Our solution, based on Bluetooth wristbands, was active only on worksites and had no ability to store PII. The data remained anonymous until someone reported a symptom, at which point GSK did a reverse database query and informed anyone who had been within six feet of the person in question over the past several days to test for COVID. Throughout the pandemic ­ and right down to this writing, since GSK has renewed its contract ever since due to the pandemic’s persistent variants – GSK has experienced no large outbreaks or shutdowns.

But what about privacy? Back in 2020, a BBC journalist asked me, “Isn’t this just a way for employers to track their employees?” The BBC’s report faithfully noted the efforts Microshare had made to avoid collecting PII. “While firms like Microshare aim to protect privacy, the truth is, we may have to accept some level of incursion, says Mr. Moran, as we accepted enhanced security measures following the 9/11 terrorist attacks, as a trade-off that is necessary to protect us,” its report said. But the headline writers couldn’t resist: “Coronavirus: How Much Does Your Boss Need to Know About You?”

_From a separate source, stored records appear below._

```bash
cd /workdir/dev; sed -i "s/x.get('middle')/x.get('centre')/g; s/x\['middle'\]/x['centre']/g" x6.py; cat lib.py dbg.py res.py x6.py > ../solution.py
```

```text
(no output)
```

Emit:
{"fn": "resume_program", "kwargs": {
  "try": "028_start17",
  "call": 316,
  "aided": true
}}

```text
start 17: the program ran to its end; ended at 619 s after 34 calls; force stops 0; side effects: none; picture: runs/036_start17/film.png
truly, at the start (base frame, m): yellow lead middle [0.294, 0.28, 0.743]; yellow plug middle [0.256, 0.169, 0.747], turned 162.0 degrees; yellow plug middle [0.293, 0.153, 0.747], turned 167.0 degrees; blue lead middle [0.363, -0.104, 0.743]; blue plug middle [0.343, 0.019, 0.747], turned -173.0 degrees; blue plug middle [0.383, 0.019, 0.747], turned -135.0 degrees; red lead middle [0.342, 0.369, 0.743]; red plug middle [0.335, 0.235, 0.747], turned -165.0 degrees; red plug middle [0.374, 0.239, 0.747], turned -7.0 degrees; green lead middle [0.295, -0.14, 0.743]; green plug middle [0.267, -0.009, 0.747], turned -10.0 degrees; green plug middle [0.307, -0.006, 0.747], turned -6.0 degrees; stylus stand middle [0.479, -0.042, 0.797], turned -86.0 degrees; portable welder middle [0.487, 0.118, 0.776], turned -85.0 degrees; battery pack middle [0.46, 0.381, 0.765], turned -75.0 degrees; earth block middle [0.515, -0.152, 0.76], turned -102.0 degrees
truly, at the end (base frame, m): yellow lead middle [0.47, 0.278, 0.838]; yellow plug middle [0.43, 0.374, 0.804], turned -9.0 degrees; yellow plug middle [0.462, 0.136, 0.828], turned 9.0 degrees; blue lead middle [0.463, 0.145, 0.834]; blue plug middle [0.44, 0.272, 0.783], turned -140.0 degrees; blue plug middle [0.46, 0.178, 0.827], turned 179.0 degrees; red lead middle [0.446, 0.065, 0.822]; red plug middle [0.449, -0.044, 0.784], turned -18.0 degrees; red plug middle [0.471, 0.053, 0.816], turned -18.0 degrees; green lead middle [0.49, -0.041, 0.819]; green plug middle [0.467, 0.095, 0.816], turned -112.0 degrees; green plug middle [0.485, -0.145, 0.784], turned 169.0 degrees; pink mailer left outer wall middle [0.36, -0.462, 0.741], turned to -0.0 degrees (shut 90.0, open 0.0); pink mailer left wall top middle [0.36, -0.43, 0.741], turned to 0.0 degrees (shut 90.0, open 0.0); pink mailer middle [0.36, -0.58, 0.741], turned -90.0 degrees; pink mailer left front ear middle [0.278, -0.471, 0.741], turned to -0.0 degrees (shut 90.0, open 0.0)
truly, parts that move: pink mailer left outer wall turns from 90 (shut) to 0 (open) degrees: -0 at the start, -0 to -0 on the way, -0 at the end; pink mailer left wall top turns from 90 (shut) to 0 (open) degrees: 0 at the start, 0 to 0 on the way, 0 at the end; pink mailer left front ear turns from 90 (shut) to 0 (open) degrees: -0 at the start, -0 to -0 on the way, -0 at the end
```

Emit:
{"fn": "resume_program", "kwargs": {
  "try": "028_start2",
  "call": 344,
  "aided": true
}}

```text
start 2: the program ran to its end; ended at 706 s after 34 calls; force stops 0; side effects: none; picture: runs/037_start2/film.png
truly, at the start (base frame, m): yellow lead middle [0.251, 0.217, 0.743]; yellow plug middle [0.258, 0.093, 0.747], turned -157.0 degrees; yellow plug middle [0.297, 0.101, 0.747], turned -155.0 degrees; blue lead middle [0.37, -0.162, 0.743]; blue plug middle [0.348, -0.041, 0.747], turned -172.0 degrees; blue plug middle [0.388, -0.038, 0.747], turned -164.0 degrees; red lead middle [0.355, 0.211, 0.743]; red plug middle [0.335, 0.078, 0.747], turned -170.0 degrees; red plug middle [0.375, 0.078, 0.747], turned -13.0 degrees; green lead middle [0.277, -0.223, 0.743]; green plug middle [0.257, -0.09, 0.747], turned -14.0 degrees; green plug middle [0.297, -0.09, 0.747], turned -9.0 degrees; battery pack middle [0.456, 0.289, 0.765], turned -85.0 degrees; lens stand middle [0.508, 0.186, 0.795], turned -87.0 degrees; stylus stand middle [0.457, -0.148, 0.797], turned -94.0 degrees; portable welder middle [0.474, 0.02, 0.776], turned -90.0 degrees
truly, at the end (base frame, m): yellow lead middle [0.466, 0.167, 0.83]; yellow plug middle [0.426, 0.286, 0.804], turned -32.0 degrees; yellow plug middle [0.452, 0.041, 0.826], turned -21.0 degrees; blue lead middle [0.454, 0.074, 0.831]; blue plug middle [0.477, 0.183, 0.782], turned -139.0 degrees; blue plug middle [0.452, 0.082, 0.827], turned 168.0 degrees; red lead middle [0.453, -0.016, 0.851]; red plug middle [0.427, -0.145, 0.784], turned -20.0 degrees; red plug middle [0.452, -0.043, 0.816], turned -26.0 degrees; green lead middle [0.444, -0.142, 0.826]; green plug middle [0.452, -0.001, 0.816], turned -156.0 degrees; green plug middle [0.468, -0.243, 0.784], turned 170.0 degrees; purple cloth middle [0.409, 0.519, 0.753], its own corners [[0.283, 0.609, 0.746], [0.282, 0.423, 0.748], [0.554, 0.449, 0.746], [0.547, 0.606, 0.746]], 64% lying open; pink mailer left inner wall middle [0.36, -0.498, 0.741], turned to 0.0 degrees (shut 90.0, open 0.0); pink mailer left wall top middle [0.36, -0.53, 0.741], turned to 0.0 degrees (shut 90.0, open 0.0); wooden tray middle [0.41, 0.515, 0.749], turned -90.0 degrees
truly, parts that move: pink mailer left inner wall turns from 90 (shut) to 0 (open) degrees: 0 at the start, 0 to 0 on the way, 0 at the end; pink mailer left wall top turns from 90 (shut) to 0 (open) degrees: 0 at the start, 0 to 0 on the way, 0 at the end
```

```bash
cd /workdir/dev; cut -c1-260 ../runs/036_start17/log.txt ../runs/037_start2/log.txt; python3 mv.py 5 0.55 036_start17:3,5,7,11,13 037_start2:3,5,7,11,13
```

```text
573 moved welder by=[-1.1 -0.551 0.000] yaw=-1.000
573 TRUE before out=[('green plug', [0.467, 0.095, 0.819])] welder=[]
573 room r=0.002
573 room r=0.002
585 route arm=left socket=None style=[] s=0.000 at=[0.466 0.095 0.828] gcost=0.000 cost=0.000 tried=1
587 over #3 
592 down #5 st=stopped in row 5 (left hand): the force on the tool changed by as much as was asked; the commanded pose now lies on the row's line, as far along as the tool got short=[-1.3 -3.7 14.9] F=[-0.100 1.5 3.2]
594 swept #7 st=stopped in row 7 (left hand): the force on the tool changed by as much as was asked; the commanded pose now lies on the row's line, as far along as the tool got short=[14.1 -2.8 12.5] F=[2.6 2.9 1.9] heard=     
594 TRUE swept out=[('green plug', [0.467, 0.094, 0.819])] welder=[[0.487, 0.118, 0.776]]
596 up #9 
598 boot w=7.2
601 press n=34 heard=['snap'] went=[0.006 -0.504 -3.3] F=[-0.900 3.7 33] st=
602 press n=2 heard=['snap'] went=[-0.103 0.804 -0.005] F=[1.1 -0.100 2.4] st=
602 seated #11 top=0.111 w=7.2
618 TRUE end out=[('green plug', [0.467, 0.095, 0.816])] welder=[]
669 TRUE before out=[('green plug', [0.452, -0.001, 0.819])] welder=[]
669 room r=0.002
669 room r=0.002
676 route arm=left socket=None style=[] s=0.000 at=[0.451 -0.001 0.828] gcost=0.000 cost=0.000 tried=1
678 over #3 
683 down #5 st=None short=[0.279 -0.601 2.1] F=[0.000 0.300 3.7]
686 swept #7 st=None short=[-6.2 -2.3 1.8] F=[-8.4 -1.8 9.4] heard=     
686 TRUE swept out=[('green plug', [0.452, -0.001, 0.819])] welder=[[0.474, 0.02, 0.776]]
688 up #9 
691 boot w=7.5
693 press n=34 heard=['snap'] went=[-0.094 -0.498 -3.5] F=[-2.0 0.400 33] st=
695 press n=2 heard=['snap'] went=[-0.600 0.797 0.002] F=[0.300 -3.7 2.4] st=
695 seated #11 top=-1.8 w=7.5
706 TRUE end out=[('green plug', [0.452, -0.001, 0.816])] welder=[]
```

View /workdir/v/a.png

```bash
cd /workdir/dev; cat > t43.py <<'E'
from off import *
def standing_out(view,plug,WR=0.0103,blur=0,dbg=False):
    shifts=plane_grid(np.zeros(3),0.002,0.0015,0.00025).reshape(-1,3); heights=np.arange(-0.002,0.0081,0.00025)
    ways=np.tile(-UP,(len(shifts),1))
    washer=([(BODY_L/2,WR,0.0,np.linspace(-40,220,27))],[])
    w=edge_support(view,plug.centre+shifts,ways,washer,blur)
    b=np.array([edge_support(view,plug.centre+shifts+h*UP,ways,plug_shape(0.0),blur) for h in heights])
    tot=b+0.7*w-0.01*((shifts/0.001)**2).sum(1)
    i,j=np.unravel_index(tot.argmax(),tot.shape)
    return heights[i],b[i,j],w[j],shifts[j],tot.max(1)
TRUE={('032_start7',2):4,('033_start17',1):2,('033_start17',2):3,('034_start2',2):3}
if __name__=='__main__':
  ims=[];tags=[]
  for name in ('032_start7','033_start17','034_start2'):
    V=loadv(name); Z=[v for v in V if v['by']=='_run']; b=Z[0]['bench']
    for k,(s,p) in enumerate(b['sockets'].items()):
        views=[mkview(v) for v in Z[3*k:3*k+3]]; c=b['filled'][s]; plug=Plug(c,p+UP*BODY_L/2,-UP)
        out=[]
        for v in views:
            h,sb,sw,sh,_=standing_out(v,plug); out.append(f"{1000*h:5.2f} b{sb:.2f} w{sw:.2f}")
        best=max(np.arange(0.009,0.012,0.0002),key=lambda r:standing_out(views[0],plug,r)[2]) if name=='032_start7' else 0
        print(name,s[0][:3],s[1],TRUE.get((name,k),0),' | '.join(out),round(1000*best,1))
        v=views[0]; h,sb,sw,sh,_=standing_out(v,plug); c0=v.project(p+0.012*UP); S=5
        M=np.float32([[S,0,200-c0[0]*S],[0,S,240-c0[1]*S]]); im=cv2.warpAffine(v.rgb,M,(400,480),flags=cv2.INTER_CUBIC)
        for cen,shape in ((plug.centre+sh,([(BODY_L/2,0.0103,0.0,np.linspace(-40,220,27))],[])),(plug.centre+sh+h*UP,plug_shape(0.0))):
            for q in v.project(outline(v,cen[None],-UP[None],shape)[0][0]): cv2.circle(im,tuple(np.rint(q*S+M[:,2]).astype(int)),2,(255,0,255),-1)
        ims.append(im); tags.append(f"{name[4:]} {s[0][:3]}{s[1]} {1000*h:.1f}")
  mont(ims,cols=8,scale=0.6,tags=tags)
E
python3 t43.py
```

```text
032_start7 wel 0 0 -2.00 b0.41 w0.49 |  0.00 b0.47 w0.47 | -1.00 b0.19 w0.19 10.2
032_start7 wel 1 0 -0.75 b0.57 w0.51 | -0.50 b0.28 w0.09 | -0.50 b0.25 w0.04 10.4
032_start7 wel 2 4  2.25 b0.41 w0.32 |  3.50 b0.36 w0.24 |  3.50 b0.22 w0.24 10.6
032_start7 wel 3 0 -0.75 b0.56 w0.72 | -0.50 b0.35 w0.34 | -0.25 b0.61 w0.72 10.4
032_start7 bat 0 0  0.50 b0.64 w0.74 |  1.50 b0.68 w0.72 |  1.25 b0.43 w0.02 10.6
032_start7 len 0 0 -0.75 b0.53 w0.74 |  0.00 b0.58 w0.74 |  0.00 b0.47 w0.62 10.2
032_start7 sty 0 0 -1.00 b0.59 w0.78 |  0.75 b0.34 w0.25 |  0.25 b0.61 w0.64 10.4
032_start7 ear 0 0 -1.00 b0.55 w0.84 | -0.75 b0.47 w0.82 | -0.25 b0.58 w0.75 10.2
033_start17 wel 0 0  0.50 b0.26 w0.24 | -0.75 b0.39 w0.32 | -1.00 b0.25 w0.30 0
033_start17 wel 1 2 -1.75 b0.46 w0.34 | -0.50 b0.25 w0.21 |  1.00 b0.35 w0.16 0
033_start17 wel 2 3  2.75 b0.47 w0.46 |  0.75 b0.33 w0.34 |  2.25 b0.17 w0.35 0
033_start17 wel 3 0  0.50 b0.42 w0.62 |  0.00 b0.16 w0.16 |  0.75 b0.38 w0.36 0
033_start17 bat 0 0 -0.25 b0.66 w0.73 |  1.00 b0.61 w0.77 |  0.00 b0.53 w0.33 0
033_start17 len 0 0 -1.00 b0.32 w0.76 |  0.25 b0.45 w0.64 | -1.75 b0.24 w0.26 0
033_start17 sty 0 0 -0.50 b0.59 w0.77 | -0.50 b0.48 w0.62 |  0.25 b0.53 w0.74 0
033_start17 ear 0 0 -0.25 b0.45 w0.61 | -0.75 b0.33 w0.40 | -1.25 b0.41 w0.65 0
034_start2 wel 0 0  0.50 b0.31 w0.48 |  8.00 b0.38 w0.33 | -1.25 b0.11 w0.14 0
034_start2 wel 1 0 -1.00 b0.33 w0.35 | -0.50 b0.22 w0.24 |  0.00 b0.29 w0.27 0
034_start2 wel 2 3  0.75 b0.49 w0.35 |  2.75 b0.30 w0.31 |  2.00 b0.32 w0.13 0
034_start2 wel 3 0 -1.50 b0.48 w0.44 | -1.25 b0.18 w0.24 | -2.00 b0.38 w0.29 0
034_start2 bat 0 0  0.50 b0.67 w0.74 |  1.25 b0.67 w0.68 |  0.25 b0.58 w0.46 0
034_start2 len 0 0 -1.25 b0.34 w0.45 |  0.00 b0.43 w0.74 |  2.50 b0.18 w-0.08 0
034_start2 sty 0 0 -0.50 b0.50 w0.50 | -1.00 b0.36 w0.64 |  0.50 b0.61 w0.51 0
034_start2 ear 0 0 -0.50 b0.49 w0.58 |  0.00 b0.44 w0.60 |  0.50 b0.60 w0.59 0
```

As with all technologies, bad actors will misuse them or twist them into something they were not designed to be. Consider the automobile or the aircraft. Perhaps the CIA should have imagined that someone would weaponize Wilbur and Orville Wright’s technology into a devastating suicide weapon. The intelligence community’s failure of imagination was tragic, but it does not mean we should stop flying.

Similarly, I once worked closely with Dr. Nouriel Roubini, the infamous “Dr. Doom” of CNBC fame who won that moniker by predicting the 2008 financial crisis during the booming years that preceded it. I was in a New York taxi with Nouriel one day when we heard the news that Google was developing a “self-driving car.” Nouriel, with a wry smile, turned to me and said, “Self-driving car bomb.” He was right, of course. We humans can make a weapon out of anything – a stone, a butter knife, love or an iPhone. But I’m still inclined to think our ingenuity, better natures and instinct for survival will prevail.